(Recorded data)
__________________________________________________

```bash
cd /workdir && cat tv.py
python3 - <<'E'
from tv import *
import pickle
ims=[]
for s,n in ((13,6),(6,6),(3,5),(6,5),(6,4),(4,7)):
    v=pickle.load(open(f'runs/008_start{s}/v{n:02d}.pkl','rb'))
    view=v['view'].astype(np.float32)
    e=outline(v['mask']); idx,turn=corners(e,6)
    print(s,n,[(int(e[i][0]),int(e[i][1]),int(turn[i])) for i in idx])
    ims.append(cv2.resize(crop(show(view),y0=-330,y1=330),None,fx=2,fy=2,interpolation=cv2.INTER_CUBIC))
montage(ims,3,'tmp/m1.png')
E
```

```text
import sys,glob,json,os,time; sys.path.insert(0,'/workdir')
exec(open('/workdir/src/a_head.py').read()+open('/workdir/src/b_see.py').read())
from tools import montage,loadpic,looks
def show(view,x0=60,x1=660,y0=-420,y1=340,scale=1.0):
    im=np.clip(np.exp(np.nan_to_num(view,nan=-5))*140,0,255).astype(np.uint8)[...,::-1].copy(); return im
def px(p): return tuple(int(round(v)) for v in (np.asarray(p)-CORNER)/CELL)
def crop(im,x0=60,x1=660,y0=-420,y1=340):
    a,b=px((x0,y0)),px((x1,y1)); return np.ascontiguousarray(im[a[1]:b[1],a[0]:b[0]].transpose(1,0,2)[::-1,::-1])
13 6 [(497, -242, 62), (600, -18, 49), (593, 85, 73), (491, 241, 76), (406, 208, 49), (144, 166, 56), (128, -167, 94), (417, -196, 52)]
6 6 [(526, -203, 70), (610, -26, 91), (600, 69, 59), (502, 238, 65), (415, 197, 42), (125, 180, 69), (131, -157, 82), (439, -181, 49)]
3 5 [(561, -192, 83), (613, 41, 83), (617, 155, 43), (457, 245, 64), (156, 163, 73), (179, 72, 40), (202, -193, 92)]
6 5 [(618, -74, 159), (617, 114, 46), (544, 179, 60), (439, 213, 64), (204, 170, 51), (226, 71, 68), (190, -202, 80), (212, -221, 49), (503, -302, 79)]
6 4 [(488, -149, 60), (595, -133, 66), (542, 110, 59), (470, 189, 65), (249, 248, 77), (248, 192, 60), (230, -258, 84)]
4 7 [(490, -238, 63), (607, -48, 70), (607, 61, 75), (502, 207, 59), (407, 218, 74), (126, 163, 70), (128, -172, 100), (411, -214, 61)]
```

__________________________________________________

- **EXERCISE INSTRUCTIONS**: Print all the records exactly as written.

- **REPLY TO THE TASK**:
```bash
cd /workdir && cat tv.py
python3 - <<'E'
from tv import *
import pickle
ims=[]
for s,n in ((13,6),(6,6),(3,5),(6,5),(6,4),(4,7)):
    v=pickle.load(open(f'runs/008_start{s}/v{n:02d}.pkl','rb'))
    view=v['view'].astype(np.float32)
    e=outline(v['mask']); idx,turn=corners(e,6)
    print(s,n,[(int(e[i][0]),int(e[i][1]),int(turn[i])) for i in idx])
    ims.append(cv2.resize(crop(show(view),y0=-330,y1=330),None,fx=2,fy=2,interpolation=cv2.INTER_CUBIC))
montage(ims,3,'tmp/m1.png')
E
```

```text
import sys,glob,json,os,time; sys.path.insert(0,'/workdir')
exec(open('/workdir/src/a_head.py').read()+open('/workdir/src/b_see.py').read())
from tools import montage,loadpic,looks
def show(view,x0=60,x1=660,y0=-420,y1=340,scale=1.0):
    im=np.clip(np.exp(np.nan_to_num(view,nan=-5))*140,0,255).astype(np.uint8)[...,::-1].copy(); return im
def px(p): return tuple(int(round(v)) for v in (np.asarray(p)-CORNER)/CELL)
def crop(im,x0=60,x1=660,y0=-420,y1=340):
    a,b=px((x0,y0)),px((x1,y1)); return np.ascontiguousarray(im[a[1]:b[1],a[0]:b[0]].transpose(1,0,2)[::-1,::-1])
13 6 [(497, -242, 62), (600, -18, 49), (593, 85, 73), (491, 241, 76), (406, 208, 49), (144, 166, 56), (128, -167, 94), (417, -196, 52)]
6 6 [(526, -203, 70), (610, -26, 91), (600, 69, 59), (502, 238, 65), (415, 197, 42), (125, 180, 69), (131, -157, 82), (439, -181, 49)]
3 5 [(561, -192, 83), (613, 41, 83), (617, 155, 43), (457, 245, 64), (156, 163, 73), (179, 72, 40), (202, -193, 92)]
6 5 [(618, -74, 159), (617, 114, 46), (544, 179, 60), (439, 213, 64), (204, 170, 51), (226, 71, 68), (190, -202, 80), (212, -221, 49), (503, -302, 79)]
6 4 [(488, -149, 60), (595, -133, 66), (542, 110, 59), (470, 189, 65), (249, 248, 77), (248, 192, 60), (230, -258, 84)]
4 7 [(490, -238, 63), (607, -48, 70), (607, 61, 75), (502, 207, 59), (407, 218, 74), (126, 163, 70), (128, -172, 100), (411, -214, 61)]
```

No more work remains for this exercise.